Is there any reason you particularly want to use LDH to test for cytotoxicity? There are a number of other measures which should be simpler without a kit

Here is a very simple LDH assay protocol. I apologize for the formatting (it's pasted from a word doc)

Extracellular LDH assay: Lactate → Pyruvate

Assay Buffer: 

686 µM                 MW: 505.7           Iodonitrotetrazolium chloride (INT)                       (Sigma#: I8377-1G)

291 µM                 MW: 306.3           Phenazine Methosulfate (PMS)                                                (Sigma#: P9625-1G)

1.35 mM               MW: 663.4           B-Nicotinamide Adenine Dinucleotide (NAD)    (Sigma#: N7004-1G)

200 mM                MW: 121.1           Tris(hydroxymethyl)aminomethane pH 8.2         (Sigma#: 252859-100G)

55.5 mM               MW: 96.0             Lithium L-lactate                                                              (Sigma#: L2250-25G)

Method:

___         Culture and treat cells according to experimental design

___         Remove media, centrifuge at 200 g for 5 min.

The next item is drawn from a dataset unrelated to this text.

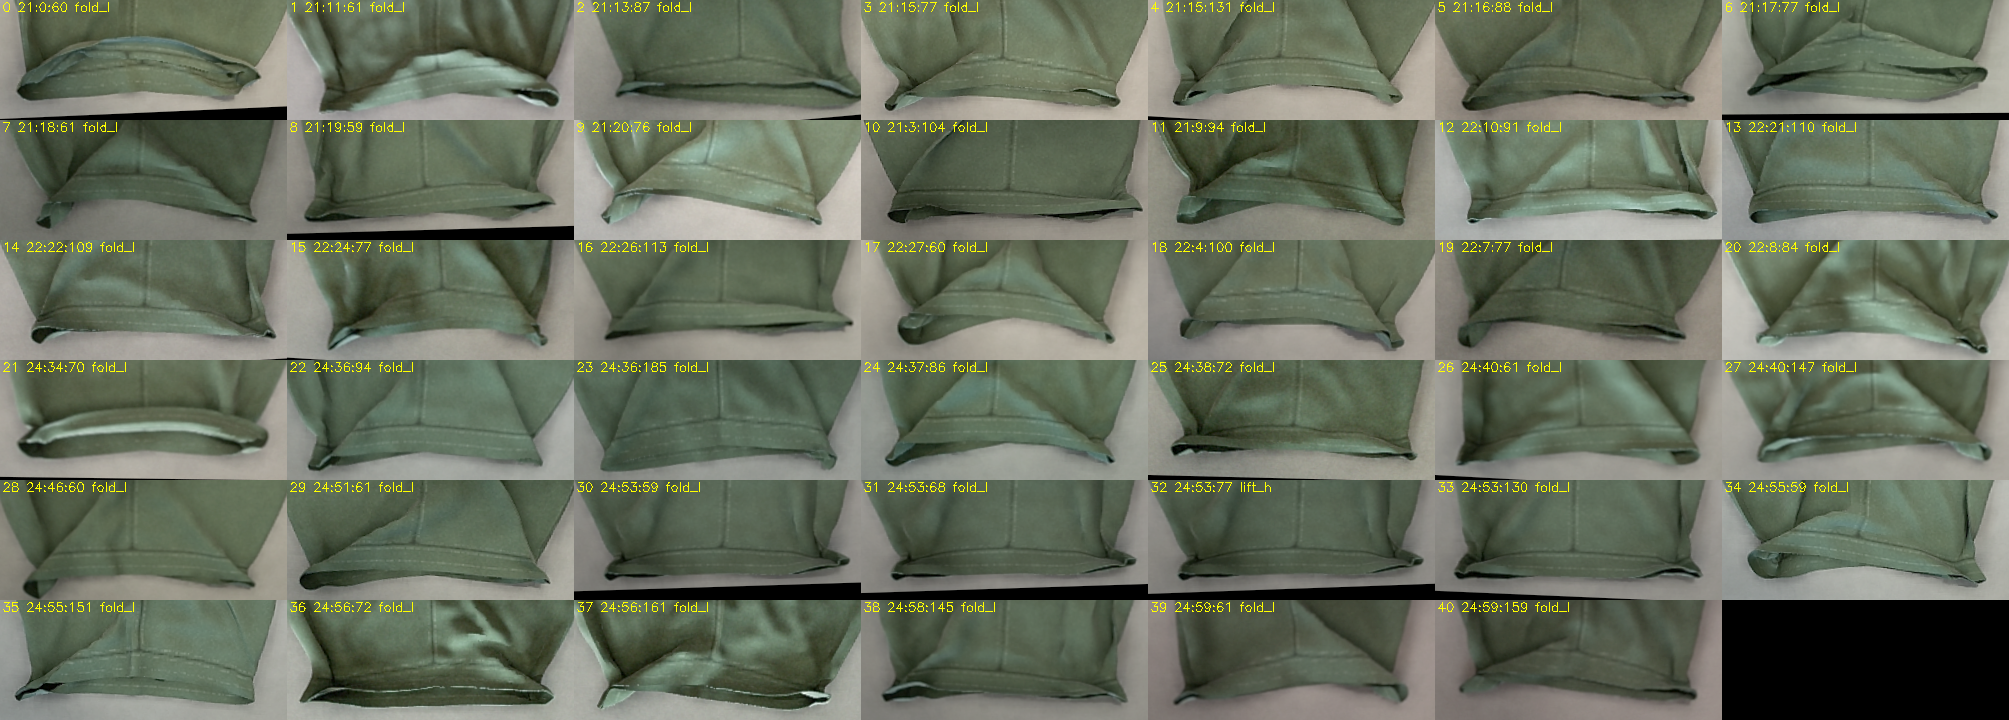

___         Transfer 30 µL supernatant to 96 well plate.

___         Add 100 µL/well Assay buffer and take multiple readings, (absorbance at 492 nm w/ background at 690 nm), within 1 hour.

Thank you very much!

Michael Nicholls How do you stop enzymatic reaction ? In kits, you have to add a stop solution after 30 minutes;

Thks !

By changing the pH value. Most kits use acetic acid (1M).